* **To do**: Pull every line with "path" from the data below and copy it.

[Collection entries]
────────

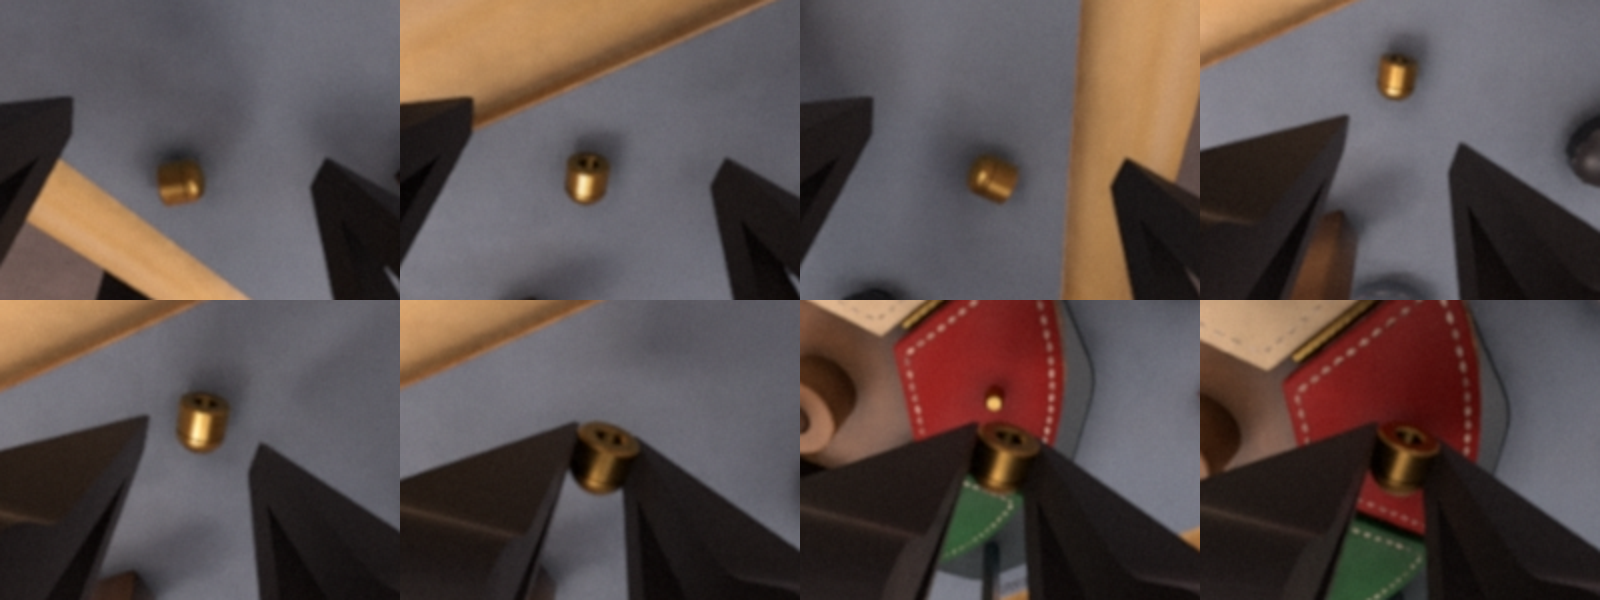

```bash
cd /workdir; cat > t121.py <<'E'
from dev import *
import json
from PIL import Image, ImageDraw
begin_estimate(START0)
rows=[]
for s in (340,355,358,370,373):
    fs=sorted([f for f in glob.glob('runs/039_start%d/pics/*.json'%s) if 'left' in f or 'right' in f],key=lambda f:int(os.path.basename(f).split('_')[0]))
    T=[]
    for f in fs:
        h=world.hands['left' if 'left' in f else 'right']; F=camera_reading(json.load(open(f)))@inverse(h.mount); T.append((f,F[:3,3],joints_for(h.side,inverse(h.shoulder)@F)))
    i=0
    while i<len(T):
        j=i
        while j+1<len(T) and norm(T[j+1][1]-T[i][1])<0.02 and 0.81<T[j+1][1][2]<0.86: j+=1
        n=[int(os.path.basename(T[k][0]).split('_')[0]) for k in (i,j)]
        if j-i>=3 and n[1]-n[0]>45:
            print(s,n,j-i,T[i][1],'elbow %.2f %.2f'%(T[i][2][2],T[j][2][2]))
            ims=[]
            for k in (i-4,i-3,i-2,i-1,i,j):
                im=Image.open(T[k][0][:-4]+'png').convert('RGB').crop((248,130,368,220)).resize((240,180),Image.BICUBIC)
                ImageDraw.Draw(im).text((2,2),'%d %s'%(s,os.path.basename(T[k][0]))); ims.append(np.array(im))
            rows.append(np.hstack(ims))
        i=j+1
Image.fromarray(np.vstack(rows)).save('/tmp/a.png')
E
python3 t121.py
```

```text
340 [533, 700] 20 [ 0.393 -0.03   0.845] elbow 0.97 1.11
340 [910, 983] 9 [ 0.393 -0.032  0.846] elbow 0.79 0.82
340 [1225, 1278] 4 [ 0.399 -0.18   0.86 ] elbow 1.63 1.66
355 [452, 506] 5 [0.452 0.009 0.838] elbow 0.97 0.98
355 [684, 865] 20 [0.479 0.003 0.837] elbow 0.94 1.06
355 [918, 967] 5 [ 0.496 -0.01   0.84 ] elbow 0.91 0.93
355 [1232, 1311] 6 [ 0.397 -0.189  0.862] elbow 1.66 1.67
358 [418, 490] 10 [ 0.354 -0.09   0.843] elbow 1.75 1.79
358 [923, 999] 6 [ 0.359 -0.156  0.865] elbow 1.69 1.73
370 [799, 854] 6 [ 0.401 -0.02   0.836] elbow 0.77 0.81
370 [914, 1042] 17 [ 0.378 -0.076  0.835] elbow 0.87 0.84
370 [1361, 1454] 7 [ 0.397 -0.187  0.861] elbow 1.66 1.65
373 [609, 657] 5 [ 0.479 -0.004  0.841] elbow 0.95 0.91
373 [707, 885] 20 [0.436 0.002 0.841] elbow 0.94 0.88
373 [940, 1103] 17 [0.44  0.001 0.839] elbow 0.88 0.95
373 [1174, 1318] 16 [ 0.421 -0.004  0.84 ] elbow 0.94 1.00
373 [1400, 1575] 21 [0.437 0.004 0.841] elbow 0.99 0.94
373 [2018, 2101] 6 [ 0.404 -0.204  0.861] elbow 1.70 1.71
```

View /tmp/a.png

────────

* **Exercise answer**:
    fs=sorted([f for f in glob.glob('runs/039_start%d/pics/*.json'%s) if 'left' in f or 'right' in f],key=lambda f:int(os.path.basename(f).split('_')[0]))
        n=[int(os.path.basename(T[k][0]).split('_')[0]) for k in (i,j)]
                ImageDraw.Draw(im).text((2,2),'%d %s'%(s,os.path.basename(T[k][0]))); ims.append(np.array(im))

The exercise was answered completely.